Amira Eltokhy received the M.S. degree in wireless mobile communication systems and the Ph.D. degree in microwave engineering from the University of Greenwich, London, U.K., in 2015 and 2019, respectively. She was a post-doctoral associate with Bangor University, Bangor, U.K., from 2019 to 2020. Afterwards, she worked as a lecturer at MSA, Egypt from 2020–2021. In addition to that, she started a company in MedTech since 2019. Currently, she is the CEO of Rapid Biolabs. Her research interests include microwave systems and biomedical engineering in addition to artificial intelligence integration in both fields.

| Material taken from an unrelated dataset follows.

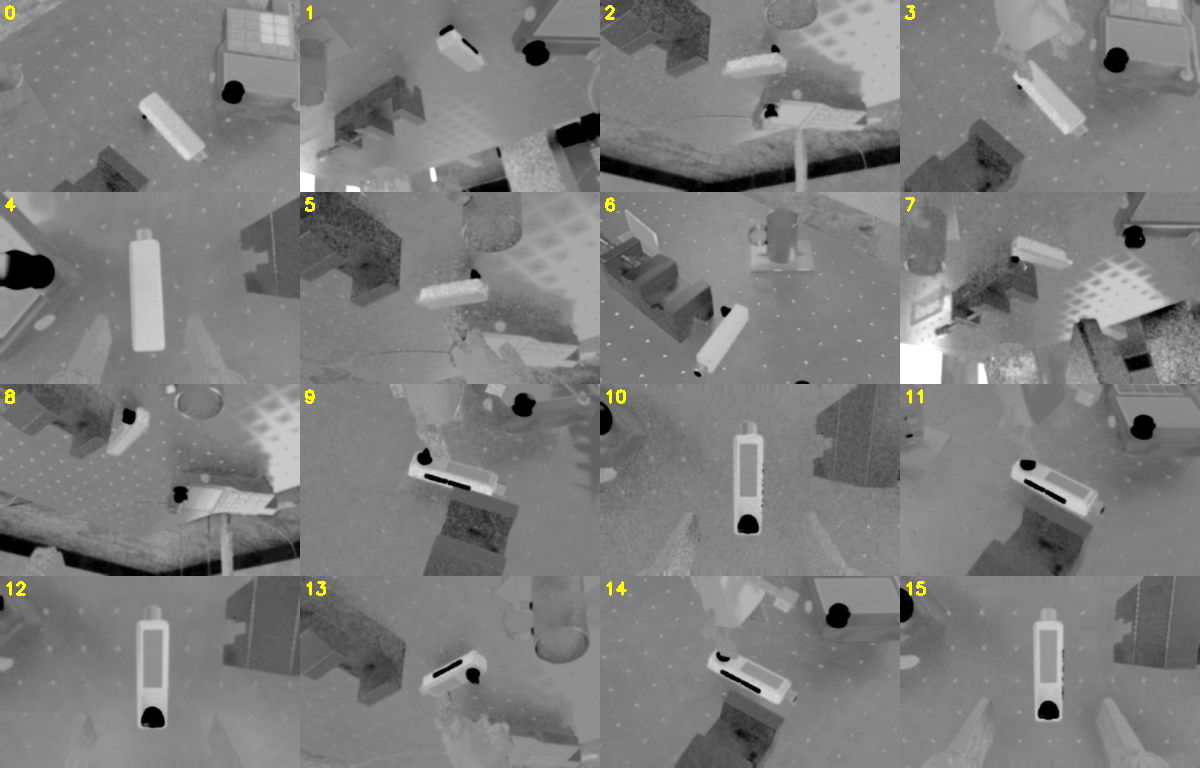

Ahmed Fawzy Daw is a Ph.D. holder and researcher in Radiofrequency and Microwave field; he is a member of European Microwave Association and Senior Member IEEE. His researchers are focused on the microwave circuits, RF metamaterial designs, RF MEMS and its applications. He has more than 17 international publications in conferences and journals, and reviewer in many international journals. He is Assistant professor in electronics and communications department, and director of training and development unit from 2017.